Banking Awareness 22: RBI Functions-Regulations of banks

Are you willing to know the detailed information about the RBI Functions-Regulations of banks? Here is the article which provides you the detailed information about the RBI Functions-Regulations of banks. The main purpose of the RBI is to conduct consolidated supervision of the financial sector in India, which is made up of the commercial banks, financial institutions, and non-banking finance firms. The RBI acts as a regulator and Supervisor of the overall financial system.

These are the most important functions of RBI is to work as a regulator and supervisor of the financial system. The financial system in India includes commercial banks, Regional Rural Banks, Local Area Banks, Cooperative Banks, Financial Institutions including Development Financial Institutions and Non-Banking Financial Companies.

RBI derives its regulating powers for Indian Banking System from the Provisions of the Banking Regulation Act 1949. For other Entities, it derives power from the RBI Act, 1934. The objectives of these functions are to protect the interest of the depositors and maintain the safety and soundness of the banking and Financial Systems of the country.

Later Various Departments have been created for effective Supervisory Functions, such as:-

  • Department of Banking Operations and Development (DBOD) frames regulations for commercial banks.
  • Department of Banking Supervision (DBS) undertakes supervision of commercial banks, including the local area banks and all-India financial institution.
  • Department of Non-Banking Supervision (DNBS) regulates and supervises the Non-Banking Financial Companies (NBFCs).
  • Urban Banks Department (UBD) regulates and supervises the Urban Cooperative Banks (UCBs).
  • Regulation of Regional Rural Banks (RRBs) and the Rural Cooperative Banks is done by Rural Planning and Credit Department (RPCD); while the supervision of these comes under NABARD.

Licensing Requirements:-

To do a Business of Commercial Banking in India, Whether it is India (or) a Foreign, a License from RBI is Required. Opening of Branches is handled by the branch Authorization Policy. At present, Indian Banks no longer require a license from the Reserve Bank for Opening a branch at a place with a population of below 50,000.

Corporate Governance in Banks:-

One of the Policy objectives of RBI is to ensure high-quality corporate in banks. RBI has issued guidelines for fit and proper criteria for director of banks. One of these guidelines is that the Directors of the banks should have Special knowledge/ experience in the various banking related areas. RBI can also appoint additional directors to the board of banking company.

Statutory Pre-Emptions:-

Each Commercial Bank is required to maintain a certain portion of their Net Demand and Time Liabilities(NDTL) in the forms of cash with the Reserve Bank, called Cash Reserve Ratio and in the form of investment in approved Securities, called Statutory Liquidity Ratio. These are called as Statutory Pre-emptions.

Interest Rates:-

The interest rates on most of the categories of deposits and lending transactions have been deregulated and are largely determined by banks. Reserve Bank regulates the interest rates on savings bank accounts and deposits of non-resident Indians (NRI), small loans up to rupees two lakh, export credits and a few other categories of advances.

Prudential Norms:-

Prudential Norms refers to ideal/responsible norms maintained by the banks.RBI Issues "Prudential Norms" to be followed by the Commercial banks to strengthen the balance sheets of banks. Some of them are related to income recognition, asset classification and provisioning, capital adequacy, investments portfolio, and capital market exposures.

Disclosure Norms:-

One of the important tools for marketing discipline is to maintain public disclosure of relevant information. As per RBI’s directives, the banks are required to make disclosures of their annual reports and some other documents about their capital adequacy, asset quality, liquidity, earnings aspects and penalties imposed on them by the regulator.

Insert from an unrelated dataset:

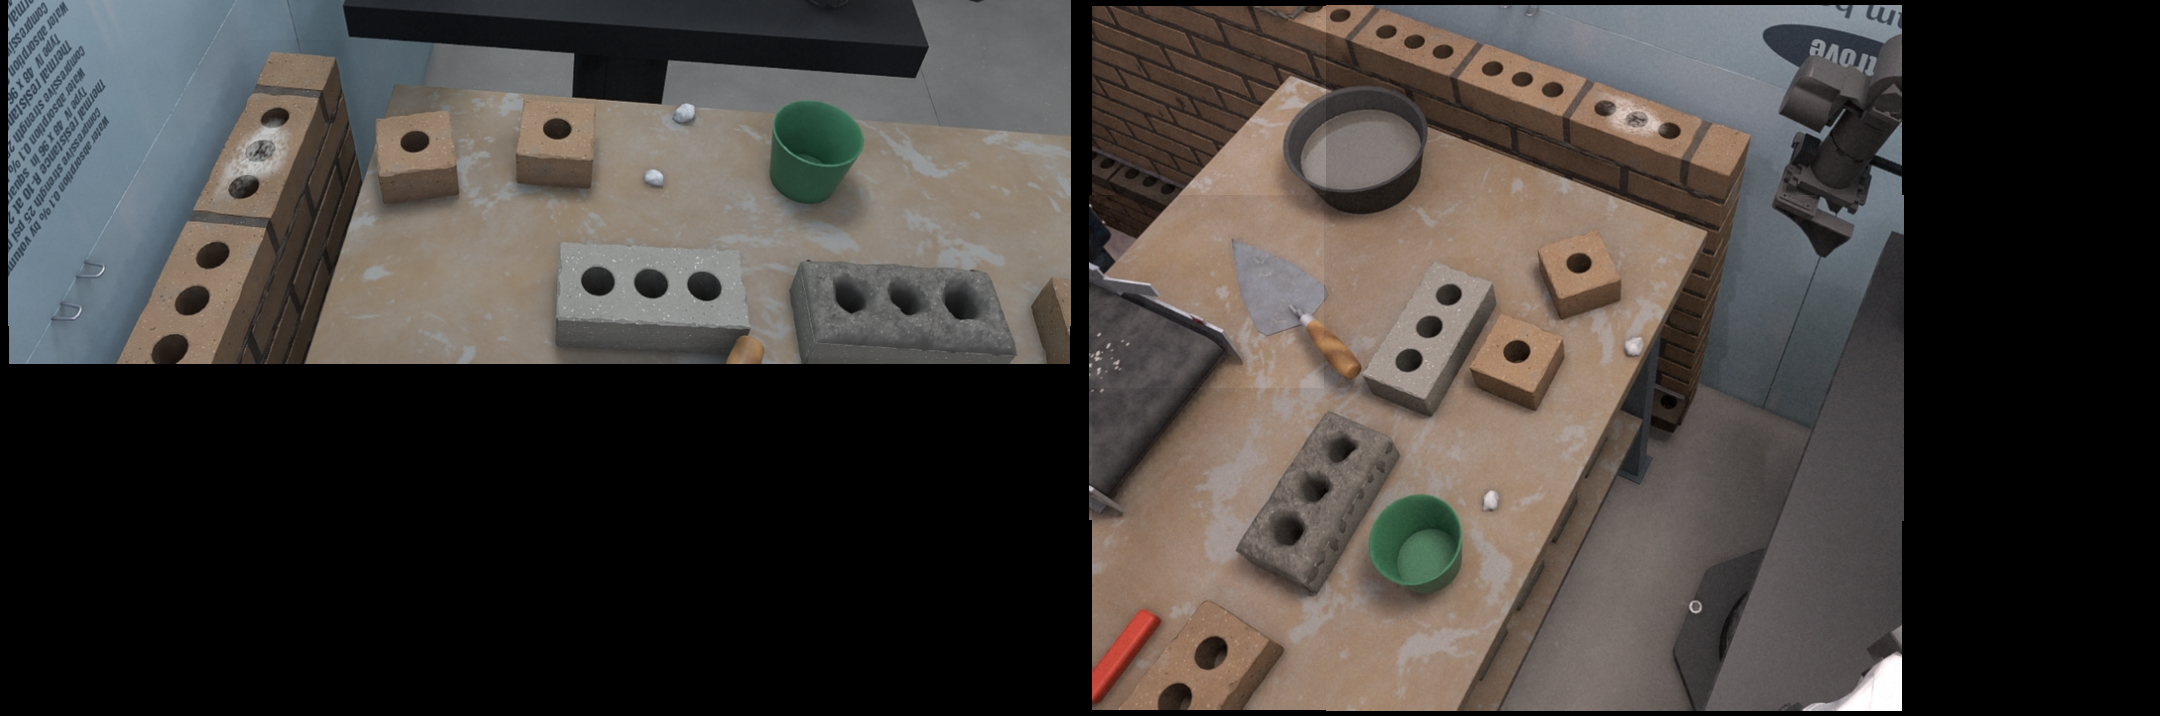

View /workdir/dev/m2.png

Anti-Money Laundering Norms:-

KYC Norms Anti Money Laundering and Combating Financing of Terrorism guidelines are some of the major issues on which RBI keeps issuing its norms and guidelines.

Protection of small Depositors:-

RBI has set up the Deposit Insurance and Credit Guarantee Corporation (DICGC) to protect the interest of small depositors, in case of bank failure. The DICGC provides insurance cover to all eligible bank depositors up to Rs.1 lakh per depositor per bank.

Para-Banking Activities:-

Para banking activities are those activities which don't come under the traditional banking activities. Examples of such activities are asset management, mutual funds business, insurance business, merchant banking activities, factoring services, venture capital, card business, equity participation in venture funds and leasing.

Annual Onsite Inspection:-

RBI undertakes an annual on-site inspection of banks to assess their financial health and to evaluate their performance in terms of quality of management, capital adequacy, asset quality, earnings, liquidity position as well as internal control systems. Based on the findings of the inspection, banks are assigned supervisory ratings based on the CAMELS rating.

OSMOS:-

OSMOS refers to off-site surveillance and Monitoring System. The RBI requires banks to submit detailed and structures information periodically under OSMOS. on the basis of OSMOS, RBI analyses the health of the banks.